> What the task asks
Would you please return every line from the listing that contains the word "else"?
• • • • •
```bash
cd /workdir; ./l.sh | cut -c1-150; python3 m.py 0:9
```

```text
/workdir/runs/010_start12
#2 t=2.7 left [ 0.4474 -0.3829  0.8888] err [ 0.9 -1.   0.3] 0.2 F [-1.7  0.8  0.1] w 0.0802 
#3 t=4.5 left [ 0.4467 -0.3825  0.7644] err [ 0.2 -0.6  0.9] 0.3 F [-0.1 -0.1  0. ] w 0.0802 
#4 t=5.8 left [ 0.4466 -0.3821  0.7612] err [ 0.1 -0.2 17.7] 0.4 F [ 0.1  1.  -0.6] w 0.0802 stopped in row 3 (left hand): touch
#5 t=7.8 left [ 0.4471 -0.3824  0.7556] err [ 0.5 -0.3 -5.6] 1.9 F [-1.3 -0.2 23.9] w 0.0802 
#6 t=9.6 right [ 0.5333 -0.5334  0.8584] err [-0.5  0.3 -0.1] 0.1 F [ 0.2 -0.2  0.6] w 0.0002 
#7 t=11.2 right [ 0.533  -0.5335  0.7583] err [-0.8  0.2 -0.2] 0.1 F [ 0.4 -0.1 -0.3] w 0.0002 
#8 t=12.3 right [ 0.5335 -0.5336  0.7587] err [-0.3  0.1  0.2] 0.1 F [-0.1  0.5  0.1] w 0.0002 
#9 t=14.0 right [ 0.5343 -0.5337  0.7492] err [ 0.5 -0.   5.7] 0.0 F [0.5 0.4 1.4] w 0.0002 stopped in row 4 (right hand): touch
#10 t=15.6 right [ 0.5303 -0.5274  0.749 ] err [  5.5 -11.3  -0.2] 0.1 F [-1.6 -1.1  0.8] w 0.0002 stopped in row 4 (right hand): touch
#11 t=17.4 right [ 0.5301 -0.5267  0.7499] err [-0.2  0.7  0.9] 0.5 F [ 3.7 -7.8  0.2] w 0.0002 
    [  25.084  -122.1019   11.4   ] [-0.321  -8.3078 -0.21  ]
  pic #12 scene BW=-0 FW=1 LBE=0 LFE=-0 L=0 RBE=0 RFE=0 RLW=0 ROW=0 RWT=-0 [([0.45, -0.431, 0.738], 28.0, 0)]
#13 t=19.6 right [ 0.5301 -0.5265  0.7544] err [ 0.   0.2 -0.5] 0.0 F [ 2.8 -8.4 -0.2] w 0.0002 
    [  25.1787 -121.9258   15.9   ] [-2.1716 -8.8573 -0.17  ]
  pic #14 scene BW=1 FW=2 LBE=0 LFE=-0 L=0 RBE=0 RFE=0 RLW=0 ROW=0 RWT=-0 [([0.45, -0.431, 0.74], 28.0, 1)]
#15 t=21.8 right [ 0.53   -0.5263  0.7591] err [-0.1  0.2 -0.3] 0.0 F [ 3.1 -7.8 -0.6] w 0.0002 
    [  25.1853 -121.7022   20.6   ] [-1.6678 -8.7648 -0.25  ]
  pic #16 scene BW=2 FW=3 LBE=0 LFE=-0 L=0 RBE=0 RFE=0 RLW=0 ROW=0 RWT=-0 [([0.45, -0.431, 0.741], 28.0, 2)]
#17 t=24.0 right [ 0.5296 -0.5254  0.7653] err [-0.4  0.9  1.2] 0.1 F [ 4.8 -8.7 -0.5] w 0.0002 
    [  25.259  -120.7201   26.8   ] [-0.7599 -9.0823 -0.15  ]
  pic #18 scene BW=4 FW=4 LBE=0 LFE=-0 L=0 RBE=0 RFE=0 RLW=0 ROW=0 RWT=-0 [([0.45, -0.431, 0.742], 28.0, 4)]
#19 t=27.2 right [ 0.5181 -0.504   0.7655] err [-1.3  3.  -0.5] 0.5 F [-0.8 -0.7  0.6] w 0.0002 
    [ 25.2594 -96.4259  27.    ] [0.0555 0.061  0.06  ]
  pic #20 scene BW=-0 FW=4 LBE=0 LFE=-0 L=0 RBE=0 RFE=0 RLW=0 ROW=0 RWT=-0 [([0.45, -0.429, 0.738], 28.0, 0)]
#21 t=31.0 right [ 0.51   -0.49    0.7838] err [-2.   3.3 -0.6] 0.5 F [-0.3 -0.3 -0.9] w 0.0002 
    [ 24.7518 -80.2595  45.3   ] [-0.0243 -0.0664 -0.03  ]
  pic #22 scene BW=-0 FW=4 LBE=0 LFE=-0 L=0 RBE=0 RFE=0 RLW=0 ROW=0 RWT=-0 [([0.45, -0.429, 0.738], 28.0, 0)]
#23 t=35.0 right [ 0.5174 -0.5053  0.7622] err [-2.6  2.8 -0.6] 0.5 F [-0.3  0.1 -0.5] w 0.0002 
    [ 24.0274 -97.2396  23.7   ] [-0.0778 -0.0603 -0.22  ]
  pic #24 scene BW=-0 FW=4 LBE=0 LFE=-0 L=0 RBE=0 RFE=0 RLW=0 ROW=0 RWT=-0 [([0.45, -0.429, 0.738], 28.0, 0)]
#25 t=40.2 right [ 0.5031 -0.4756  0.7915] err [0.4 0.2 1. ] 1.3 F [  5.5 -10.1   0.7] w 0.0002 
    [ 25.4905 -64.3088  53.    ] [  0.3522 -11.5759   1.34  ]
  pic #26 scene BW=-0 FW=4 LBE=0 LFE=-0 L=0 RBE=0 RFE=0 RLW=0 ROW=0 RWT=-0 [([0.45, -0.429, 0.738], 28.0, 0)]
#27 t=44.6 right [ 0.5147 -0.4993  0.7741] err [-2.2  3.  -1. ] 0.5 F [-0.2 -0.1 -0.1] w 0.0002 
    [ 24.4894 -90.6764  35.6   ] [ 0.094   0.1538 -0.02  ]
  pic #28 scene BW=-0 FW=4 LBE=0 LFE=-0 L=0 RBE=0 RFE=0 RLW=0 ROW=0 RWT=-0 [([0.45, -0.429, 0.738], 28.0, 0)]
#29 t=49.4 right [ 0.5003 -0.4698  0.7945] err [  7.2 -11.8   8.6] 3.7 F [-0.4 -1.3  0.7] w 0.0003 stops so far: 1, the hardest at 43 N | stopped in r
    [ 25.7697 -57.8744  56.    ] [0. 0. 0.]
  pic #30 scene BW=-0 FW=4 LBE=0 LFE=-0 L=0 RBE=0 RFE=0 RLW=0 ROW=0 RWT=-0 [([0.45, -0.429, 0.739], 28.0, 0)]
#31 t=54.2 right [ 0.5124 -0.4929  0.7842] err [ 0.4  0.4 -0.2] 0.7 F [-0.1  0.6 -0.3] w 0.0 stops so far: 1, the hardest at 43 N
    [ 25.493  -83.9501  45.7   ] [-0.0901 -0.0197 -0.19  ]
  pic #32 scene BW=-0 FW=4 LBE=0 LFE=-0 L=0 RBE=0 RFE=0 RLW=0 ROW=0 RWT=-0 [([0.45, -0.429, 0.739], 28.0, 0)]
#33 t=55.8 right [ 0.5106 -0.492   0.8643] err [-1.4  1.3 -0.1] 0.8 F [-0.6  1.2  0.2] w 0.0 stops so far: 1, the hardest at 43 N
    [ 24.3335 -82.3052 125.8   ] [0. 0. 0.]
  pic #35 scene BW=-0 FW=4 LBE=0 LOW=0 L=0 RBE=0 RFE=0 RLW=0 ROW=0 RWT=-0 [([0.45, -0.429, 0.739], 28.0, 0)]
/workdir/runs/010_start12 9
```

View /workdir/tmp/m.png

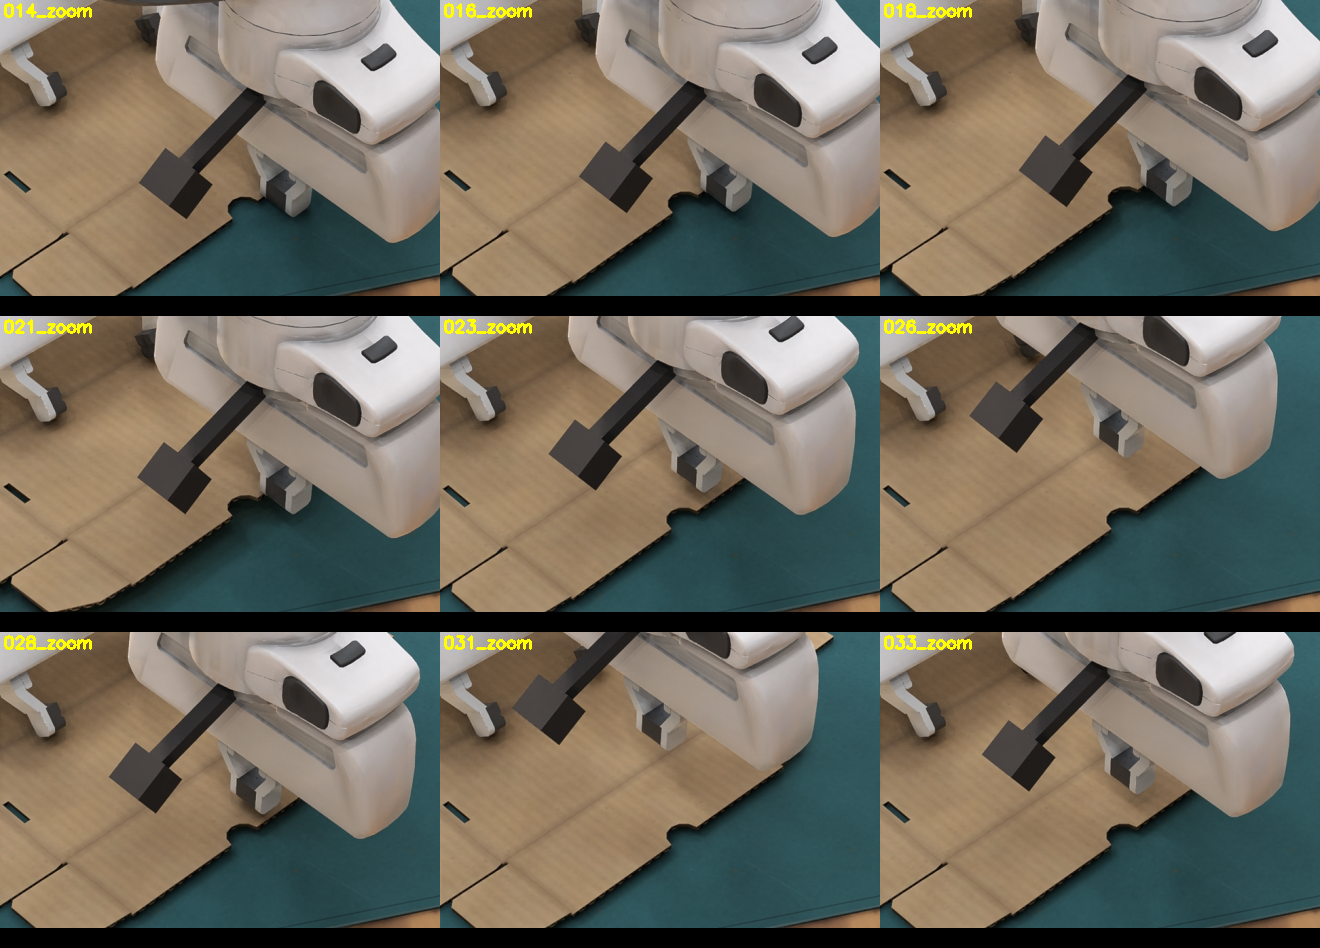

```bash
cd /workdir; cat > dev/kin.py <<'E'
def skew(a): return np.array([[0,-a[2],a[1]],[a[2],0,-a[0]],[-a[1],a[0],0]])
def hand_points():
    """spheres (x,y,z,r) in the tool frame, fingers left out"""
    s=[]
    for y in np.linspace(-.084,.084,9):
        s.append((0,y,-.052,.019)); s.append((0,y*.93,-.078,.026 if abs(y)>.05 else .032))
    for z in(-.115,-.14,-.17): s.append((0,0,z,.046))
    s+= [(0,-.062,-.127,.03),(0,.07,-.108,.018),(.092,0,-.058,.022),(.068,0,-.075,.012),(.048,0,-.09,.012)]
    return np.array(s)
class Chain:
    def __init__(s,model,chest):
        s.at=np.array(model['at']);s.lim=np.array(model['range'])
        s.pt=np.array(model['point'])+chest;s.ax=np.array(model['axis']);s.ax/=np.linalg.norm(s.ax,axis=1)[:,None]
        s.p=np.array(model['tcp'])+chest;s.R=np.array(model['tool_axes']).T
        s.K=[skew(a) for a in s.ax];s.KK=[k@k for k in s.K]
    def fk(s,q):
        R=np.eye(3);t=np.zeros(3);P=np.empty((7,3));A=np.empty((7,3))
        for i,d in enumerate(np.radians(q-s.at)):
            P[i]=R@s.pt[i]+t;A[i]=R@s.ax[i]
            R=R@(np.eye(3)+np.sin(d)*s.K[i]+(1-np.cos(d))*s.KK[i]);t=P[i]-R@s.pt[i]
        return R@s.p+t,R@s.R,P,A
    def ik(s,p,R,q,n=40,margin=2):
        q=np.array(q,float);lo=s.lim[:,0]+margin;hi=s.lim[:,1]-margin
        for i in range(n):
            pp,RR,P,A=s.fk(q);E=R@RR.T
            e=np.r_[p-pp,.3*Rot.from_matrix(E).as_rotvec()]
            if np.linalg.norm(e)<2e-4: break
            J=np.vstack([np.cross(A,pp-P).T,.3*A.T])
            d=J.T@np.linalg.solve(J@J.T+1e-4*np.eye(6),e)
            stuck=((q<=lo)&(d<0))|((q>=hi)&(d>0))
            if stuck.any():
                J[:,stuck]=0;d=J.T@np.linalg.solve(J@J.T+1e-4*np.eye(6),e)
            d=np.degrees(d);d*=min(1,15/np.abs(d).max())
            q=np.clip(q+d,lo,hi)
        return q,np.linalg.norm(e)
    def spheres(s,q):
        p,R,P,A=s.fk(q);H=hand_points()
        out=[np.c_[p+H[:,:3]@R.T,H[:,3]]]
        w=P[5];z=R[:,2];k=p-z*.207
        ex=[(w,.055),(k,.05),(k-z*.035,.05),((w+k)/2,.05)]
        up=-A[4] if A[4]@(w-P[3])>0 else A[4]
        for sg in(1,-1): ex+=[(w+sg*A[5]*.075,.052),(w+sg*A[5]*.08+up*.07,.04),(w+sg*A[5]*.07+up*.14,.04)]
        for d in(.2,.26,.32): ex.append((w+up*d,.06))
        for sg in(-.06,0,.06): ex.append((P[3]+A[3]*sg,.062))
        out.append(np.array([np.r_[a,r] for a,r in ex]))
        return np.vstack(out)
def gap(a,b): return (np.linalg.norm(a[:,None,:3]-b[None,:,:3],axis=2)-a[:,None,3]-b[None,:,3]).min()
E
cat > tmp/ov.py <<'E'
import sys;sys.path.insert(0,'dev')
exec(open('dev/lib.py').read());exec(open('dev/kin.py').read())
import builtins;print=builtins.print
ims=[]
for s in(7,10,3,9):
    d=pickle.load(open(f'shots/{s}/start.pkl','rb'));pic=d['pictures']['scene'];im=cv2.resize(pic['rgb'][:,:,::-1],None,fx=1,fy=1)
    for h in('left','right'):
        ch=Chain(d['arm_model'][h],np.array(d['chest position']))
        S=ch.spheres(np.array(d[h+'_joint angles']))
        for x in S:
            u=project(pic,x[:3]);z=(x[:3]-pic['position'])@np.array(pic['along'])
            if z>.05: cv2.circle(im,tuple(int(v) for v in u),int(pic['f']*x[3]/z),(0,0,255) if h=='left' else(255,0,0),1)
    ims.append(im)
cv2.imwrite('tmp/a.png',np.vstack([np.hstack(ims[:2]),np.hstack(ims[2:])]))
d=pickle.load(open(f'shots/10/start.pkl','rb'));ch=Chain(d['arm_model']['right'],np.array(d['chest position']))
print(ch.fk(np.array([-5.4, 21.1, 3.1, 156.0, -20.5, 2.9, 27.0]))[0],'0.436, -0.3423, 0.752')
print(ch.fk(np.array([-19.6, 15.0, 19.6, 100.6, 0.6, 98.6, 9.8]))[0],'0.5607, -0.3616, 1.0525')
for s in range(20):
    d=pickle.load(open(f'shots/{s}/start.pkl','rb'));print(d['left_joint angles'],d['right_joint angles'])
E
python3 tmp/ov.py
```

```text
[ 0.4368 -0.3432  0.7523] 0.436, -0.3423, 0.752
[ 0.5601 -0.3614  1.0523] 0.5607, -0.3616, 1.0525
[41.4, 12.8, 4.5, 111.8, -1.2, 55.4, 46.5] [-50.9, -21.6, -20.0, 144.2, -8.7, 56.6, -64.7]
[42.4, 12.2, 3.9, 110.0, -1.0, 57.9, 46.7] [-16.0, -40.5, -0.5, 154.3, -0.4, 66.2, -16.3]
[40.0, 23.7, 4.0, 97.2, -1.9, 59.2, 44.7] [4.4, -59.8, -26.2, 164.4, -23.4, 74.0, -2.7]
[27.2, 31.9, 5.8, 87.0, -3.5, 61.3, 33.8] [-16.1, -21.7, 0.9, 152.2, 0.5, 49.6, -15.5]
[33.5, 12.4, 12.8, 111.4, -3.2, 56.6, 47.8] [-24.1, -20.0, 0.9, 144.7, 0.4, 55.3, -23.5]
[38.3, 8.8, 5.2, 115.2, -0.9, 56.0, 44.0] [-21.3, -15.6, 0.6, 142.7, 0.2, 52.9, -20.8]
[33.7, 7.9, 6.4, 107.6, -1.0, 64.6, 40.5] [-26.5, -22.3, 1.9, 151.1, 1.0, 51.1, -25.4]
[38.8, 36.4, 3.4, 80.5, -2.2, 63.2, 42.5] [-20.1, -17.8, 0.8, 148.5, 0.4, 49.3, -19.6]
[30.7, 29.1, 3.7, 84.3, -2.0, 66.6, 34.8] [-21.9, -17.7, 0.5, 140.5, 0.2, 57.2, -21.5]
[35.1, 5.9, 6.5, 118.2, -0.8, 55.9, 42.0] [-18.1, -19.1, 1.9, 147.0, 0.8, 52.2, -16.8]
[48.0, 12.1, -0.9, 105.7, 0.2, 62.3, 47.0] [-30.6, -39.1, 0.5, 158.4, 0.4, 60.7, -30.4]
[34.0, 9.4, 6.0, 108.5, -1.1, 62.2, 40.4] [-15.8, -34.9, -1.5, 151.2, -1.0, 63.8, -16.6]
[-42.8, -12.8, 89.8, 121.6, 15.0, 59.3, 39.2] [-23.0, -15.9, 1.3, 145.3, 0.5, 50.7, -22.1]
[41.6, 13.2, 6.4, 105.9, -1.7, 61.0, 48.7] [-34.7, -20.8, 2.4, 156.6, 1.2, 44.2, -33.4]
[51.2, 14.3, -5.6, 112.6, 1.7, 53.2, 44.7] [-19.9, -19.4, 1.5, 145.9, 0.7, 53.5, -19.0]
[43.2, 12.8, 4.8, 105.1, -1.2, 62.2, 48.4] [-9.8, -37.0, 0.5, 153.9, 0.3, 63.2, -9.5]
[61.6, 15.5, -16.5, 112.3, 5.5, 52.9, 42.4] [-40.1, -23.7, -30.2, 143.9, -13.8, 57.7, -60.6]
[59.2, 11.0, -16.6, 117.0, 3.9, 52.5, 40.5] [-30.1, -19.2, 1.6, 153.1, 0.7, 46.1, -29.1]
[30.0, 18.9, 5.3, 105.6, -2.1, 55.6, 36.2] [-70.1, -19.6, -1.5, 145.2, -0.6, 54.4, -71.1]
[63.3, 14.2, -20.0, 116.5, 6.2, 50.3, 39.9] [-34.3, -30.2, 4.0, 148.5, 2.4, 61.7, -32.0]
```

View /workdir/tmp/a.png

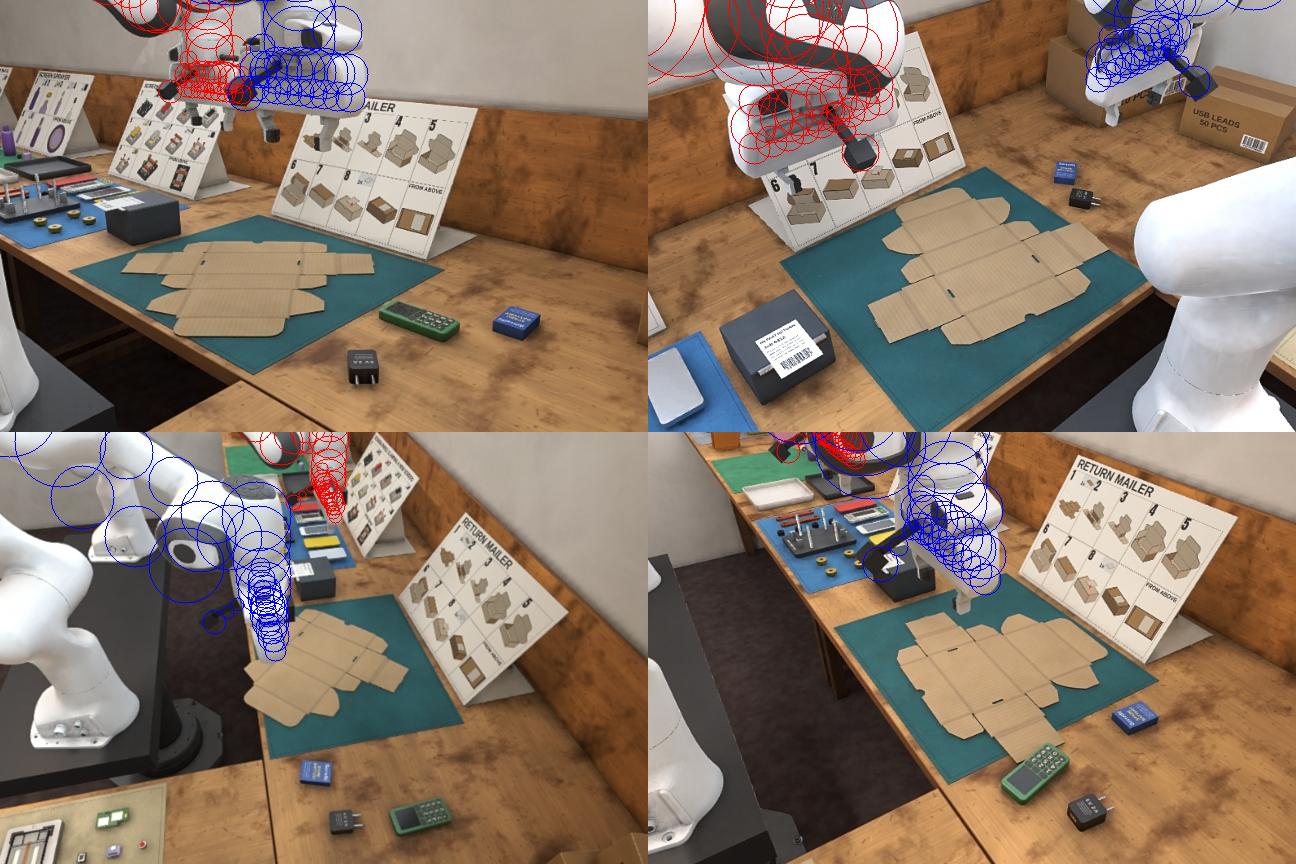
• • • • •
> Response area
        s.append((0,y,-.052,.019)); s.append((0,y*.93,-.078,.026 if abs(y)>.05 else .032))
        up=-A[4] if A[4]@(w-P[3])>0 else A[4]
            if z>.05: cv2.circle(im,tuple(int(v) for v in u),int(pic['f']*x[3]/z),(0,0,255) if h=='left' else(255,0,0),1)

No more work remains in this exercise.